Re: simple firewall for masquerade
On Tue, 25 Feb 2003, Adam C Powell IV wrote:
> I'm sorry to hear that. I've been running successfully on PPC and ARM,
> potato and woody... are you using sid?
I'm using Woody.
> Is the normal /etc/ipmasq/rules/A01interfaces.def not working for you?
I now installed the unstable version of ipmasq, and now it installed all
the standard config files in /etc/ipmasq.
I also removed my own stuff and tried just with the out of the box files.

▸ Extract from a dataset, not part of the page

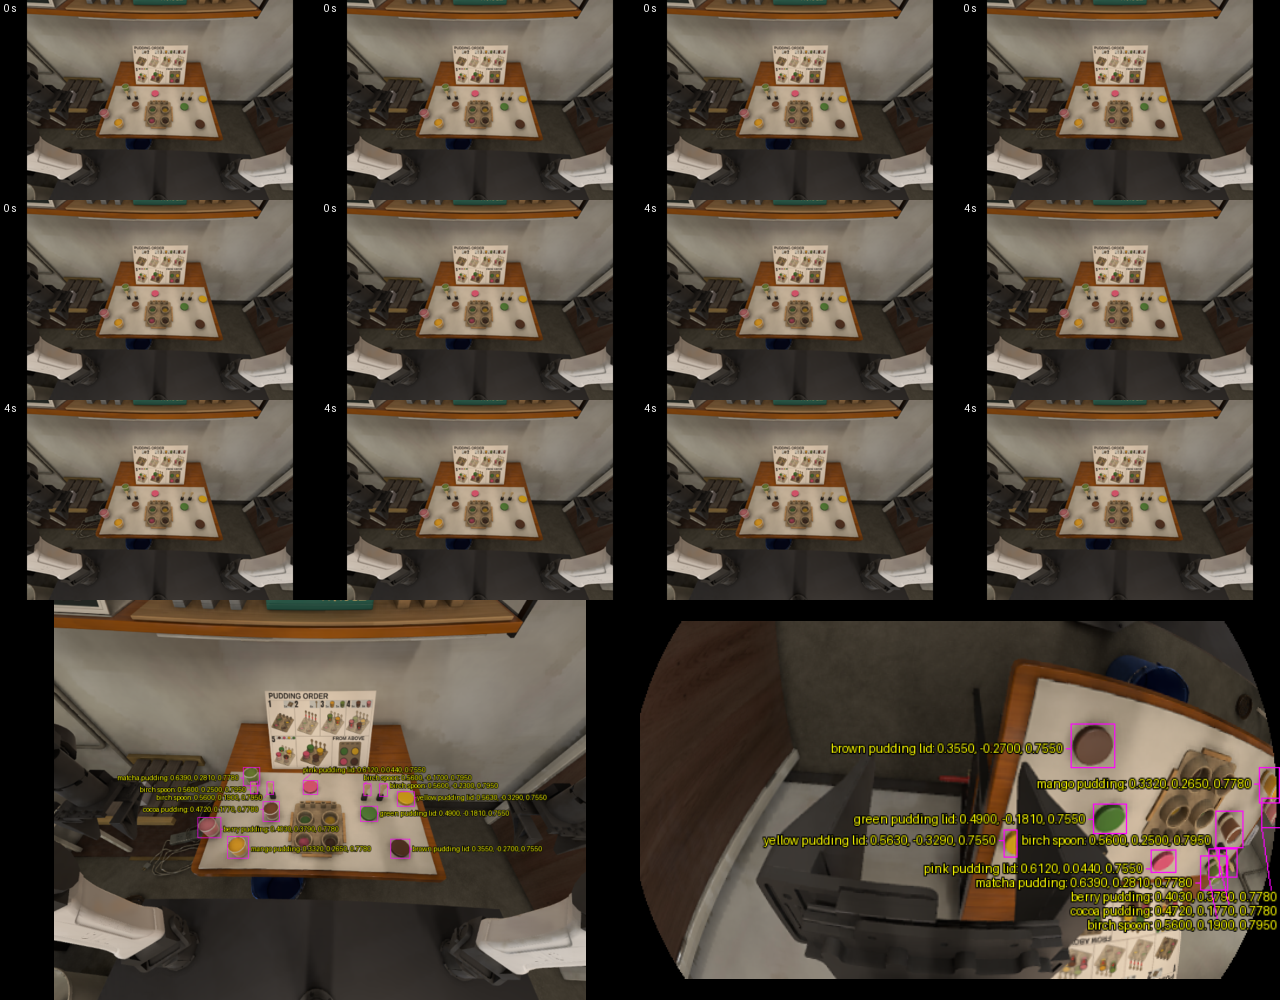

> That is, does it not auto-detect the EXTERNAL and INTERNAL interfaces
> correctly?
It seems that it gets eth0 (my external) as EXTERNAL and then eth1 (my
internal) as INTERNAL, but I'm not sure. How can I confirm this?
> >/usr/sbin/ipmasq: ipnm_cache: command not found
> "grep cache /usr/sbin/ipmasq" gives nothing, so I don't see where it's
> calling that.
I found it in the stable package example files, but now with the unstable
it doesn't show up.
> Which version of ipmasq are you using? Woody has 3.5.10, can't help you
> with anything higher. (And I don't really know much about the version
> in woody -- except that it works for me.)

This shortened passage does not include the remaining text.